When Irish eyes are crying.
A downgrade of Irish debt, an oil spill in China and two storm systems down in the Atlantic that bear watching has oil being pulled in different directions. The tug and pull between bearish and bullish forces has oil bouncing in both directions. Now with a whole plate of earnings ahead of us, the dollar and the stock market will be our guide unless of course things get nasty weather wise down south.
Overnight Moody's Investors Service cut Ireland's sovereign debt rating to Aa2 from Aa1 because of what they say is the government's "gradual but significant loss of financial strength." Moody says that Ireland’s weakening debt affordability, lower economic growth prospects due to the severe downturn in the banking and real estate sectors, as well as liabilities from the bailout of the banking sector all contributed to the downgrade. At first oil broke on this news as it was feared that this downgrade might hit Europe and what is perceived as Eurozone stability. Yet oil came back as Moody's at the same time lifted the ratings outlook on Irish government debt to stable from negative and said that the risks are now evenly balanced at the new lower rating standard. Besides we all knew that Ireland was in danger of a downgrade in the first place.
Don’t cry over spilled milk but I guess you can cry over spilled oil. The latest oil spill is in China. Dow Jones reports that the Dalian Port Company has closed the port for clean-up operations after an oil pipeline explosion at its Xingang berths Friday caused what could be the largest oil spill in Chinese waters, an individual in the shipping industry said. The clean-up could take eight to 10 days, the Beijing-based individual told Dow Jones Newswires. However, a shipping agent in Singapore heard that the port could be re-opened in four to five days. "It could worsen port congestion and bring shipping rates up again," the person in Beijing said. In the meantime, port authorities are likely to divert seaborne carriers with cargoes of commodities including oil, iron ore and grains, to neighboring northern ports like Caofeidian and Qinhuangdao, he said.
Two storms brewing in the Atlantic will keep the market watching the weather. Two tropical waves, both with about a 20% chance of becoming a hurricane, may keep some of the aggressive bears at bay.

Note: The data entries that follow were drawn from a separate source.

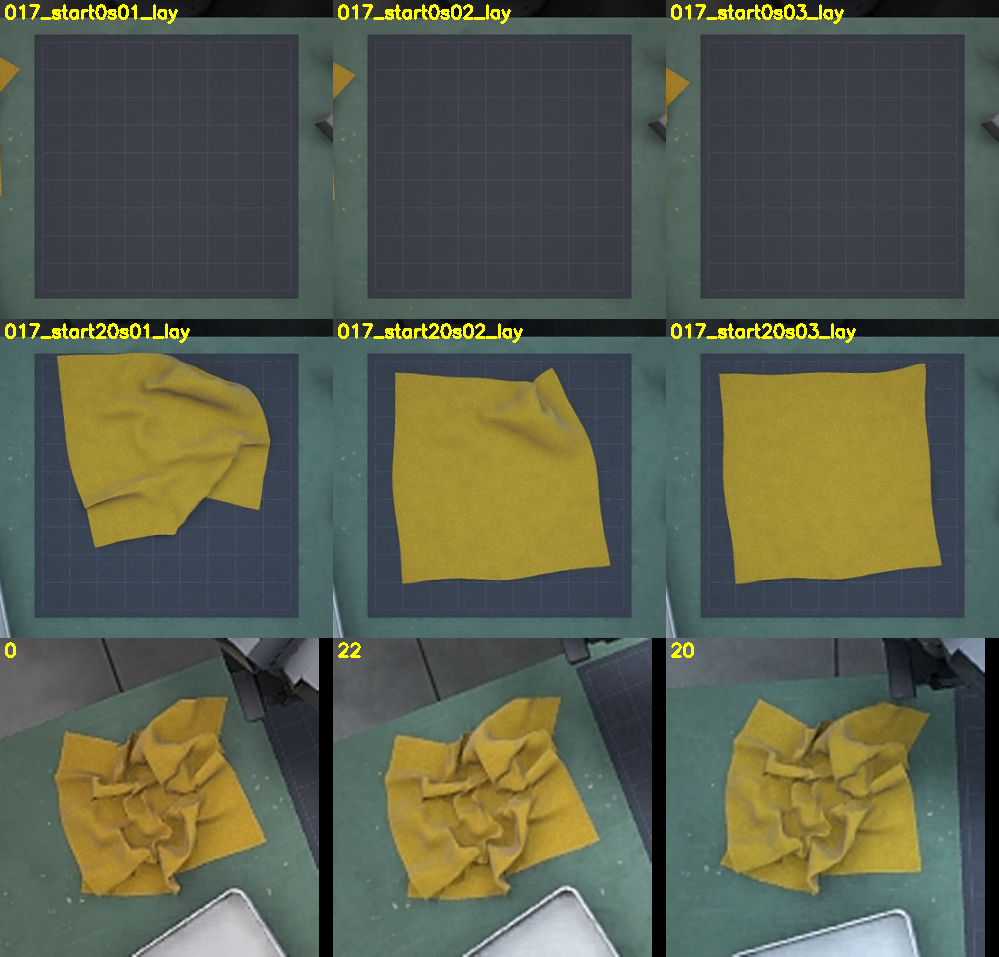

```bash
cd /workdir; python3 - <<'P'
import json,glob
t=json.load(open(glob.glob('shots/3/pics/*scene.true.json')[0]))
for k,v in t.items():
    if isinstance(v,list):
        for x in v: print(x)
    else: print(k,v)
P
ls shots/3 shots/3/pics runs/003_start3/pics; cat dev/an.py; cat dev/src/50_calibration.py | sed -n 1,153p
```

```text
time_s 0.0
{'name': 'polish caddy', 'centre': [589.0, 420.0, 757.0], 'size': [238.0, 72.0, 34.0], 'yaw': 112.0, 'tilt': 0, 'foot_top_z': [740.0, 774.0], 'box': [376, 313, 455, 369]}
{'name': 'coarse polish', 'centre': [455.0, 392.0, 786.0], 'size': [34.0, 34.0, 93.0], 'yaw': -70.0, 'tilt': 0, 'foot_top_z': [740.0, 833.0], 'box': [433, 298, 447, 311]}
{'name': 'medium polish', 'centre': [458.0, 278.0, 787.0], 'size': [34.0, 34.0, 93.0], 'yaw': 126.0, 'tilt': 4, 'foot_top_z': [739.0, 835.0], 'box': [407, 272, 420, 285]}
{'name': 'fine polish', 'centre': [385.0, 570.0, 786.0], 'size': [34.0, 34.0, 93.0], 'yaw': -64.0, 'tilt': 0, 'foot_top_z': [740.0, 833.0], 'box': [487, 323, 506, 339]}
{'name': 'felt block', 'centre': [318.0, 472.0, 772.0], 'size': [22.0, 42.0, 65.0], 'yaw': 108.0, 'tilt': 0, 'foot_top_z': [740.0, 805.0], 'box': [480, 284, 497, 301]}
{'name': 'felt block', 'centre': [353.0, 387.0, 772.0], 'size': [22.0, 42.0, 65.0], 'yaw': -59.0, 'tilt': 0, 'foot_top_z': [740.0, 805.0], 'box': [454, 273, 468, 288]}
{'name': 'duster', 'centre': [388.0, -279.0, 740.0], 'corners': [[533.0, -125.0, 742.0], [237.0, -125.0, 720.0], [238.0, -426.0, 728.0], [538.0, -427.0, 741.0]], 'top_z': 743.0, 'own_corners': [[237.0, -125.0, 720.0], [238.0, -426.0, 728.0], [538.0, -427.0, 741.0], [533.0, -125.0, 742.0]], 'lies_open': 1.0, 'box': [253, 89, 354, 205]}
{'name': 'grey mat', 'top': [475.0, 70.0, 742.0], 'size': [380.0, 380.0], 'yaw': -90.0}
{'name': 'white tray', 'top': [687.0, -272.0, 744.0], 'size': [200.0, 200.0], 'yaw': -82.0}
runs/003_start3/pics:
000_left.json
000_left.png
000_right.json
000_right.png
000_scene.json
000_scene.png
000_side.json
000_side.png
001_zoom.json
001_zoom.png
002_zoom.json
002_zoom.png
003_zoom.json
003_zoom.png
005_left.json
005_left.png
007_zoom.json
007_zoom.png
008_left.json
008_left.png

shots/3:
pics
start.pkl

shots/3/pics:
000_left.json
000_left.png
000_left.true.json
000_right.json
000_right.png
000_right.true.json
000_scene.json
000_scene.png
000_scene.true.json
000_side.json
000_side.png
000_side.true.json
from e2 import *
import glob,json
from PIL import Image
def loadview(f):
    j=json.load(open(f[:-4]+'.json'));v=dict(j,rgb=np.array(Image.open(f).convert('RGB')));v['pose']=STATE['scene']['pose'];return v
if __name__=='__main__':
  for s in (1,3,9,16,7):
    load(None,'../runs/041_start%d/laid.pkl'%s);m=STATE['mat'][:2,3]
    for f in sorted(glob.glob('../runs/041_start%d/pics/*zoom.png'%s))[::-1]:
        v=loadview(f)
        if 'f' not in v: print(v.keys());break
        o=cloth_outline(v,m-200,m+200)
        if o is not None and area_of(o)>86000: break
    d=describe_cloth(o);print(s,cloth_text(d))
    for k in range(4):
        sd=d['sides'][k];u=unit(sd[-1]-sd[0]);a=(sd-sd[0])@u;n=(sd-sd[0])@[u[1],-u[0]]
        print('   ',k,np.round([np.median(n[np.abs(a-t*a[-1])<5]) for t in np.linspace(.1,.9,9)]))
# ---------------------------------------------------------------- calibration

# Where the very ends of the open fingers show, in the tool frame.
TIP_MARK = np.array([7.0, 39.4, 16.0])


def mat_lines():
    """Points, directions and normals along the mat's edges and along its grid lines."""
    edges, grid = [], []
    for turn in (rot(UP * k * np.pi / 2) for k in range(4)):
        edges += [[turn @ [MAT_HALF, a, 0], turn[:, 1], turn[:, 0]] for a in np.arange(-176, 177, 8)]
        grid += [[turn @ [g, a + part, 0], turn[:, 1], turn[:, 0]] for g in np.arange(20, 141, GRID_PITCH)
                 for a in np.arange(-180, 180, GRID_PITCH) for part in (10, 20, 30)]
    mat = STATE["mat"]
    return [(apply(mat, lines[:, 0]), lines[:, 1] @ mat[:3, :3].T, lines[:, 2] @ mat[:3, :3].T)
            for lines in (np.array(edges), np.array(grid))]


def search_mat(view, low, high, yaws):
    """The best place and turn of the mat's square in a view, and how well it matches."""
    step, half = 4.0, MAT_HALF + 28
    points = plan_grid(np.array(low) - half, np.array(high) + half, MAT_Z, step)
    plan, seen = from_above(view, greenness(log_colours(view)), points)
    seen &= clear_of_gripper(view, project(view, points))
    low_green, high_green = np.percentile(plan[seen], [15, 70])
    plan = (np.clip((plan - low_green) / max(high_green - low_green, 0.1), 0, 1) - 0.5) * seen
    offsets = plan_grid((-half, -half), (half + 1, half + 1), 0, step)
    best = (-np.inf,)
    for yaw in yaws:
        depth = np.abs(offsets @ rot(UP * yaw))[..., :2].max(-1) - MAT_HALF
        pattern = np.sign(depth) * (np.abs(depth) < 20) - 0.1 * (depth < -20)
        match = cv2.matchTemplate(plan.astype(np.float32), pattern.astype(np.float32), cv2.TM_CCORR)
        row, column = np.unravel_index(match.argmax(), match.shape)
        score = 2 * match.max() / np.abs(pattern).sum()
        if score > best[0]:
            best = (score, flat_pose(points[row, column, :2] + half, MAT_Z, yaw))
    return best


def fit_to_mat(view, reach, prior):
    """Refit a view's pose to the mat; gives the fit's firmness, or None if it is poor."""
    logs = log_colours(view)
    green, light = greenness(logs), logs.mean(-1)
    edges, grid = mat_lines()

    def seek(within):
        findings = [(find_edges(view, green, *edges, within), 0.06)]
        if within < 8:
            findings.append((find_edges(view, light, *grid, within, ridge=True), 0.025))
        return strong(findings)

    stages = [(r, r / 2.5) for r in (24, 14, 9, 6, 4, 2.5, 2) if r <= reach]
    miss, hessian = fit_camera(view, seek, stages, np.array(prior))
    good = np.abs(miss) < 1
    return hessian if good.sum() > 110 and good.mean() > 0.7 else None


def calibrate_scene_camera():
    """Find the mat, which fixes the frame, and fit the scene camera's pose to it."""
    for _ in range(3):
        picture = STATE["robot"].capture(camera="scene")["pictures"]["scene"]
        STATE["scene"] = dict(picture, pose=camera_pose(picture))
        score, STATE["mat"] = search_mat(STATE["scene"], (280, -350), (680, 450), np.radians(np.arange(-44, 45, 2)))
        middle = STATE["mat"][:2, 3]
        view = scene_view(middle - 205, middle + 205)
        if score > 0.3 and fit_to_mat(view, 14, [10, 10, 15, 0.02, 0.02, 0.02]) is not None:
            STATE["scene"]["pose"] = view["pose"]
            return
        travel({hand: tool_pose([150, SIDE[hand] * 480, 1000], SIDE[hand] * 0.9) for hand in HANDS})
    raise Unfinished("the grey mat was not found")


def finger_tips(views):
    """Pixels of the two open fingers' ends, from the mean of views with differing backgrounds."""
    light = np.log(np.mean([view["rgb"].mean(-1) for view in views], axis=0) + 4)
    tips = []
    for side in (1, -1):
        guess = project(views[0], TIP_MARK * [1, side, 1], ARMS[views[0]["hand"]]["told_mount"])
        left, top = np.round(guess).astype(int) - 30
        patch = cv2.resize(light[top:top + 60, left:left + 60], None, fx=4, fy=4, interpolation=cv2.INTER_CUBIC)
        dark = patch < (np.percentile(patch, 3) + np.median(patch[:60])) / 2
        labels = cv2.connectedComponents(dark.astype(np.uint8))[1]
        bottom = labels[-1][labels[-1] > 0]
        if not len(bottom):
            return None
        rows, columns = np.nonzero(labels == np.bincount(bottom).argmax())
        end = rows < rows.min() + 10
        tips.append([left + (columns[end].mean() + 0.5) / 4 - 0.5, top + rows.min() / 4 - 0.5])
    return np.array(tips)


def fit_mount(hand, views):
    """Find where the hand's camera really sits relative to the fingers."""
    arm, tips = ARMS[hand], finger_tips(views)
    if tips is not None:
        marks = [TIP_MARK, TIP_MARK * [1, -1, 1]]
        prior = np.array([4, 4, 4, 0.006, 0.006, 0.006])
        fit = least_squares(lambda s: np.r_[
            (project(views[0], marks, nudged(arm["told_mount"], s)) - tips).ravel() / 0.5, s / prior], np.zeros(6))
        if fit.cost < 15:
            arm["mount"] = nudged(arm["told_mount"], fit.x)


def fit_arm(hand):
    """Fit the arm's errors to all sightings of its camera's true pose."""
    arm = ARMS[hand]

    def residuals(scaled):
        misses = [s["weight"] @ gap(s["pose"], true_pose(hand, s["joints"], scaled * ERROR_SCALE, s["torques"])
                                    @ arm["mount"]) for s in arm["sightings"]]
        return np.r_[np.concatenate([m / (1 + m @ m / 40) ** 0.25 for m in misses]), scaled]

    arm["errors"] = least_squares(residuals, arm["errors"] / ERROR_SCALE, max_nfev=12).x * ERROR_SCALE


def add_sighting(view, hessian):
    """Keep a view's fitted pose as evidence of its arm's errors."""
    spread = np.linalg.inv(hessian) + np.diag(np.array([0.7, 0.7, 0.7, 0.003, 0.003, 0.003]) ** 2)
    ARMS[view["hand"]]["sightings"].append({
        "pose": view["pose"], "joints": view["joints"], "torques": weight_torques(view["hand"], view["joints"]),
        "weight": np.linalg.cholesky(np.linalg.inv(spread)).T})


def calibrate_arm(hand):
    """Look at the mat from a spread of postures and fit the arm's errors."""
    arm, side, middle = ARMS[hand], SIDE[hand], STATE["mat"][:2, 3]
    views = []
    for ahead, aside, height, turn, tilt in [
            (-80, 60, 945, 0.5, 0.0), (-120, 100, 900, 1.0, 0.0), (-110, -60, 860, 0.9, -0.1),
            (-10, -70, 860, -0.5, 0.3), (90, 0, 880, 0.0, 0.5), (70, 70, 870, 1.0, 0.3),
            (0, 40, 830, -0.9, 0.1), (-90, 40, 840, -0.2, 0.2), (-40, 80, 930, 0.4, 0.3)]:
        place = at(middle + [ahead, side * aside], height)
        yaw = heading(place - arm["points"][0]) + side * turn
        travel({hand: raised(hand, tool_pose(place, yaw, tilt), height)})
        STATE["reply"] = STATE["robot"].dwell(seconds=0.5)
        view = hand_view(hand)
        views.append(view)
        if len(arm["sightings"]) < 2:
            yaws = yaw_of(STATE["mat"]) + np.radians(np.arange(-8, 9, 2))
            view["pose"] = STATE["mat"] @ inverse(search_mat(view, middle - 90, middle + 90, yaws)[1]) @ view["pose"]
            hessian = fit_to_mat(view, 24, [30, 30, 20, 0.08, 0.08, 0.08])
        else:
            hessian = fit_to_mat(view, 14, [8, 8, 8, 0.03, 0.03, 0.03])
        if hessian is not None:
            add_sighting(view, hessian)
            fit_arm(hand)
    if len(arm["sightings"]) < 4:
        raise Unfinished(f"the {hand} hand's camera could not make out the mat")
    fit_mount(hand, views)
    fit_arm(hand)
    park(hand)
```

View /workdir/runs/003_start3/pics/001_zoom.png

Climate at a price Bloomberg News reports that “Proposed Senate legislation to limit greenhouse gases from power plants, refineries and factories would cut U.S. gross domestic product by $452 billion, or 0.2%, between 2013 and 2035, the Energy Information Agency. A cap-and-trade program for greenhouse gases, “increases the cost of using energy, which cuts real economic output, reduces purchasing power, and lowers aggregate demand for goods and services,” the agency said in a report on legislation released May 12 by Senators John Kerry and Joseph Lieberman. The legislation, which aims to cut the greenhouse gases scientists have linked to global warming 17% from the 2005 level by 2020, would cost the average household $206 a year, the EIA said in the report. Kerry, a Massachusetts Democrat, and Lieberman, a Connecticut Independent, are working on a scaled-back proposal that targets pollution from power plants. Senate Majority Leader Harry Reid, a Nevada Democrat, has said he wants to include a carbon-cutting program for power plants in energy legislation to be debated the week of July 26. Under cap-and-trade, the government issues a declining number of carbon dioxide allowances which companies can buy and sell. Allowances carrying the right to release one metric ton of carbon dioxide into the atmosphere would cost $32 each by 2020 under Kerry and Lieberman’s May proposal, called the American Power Act, the EIA said. Hang onto your wallets.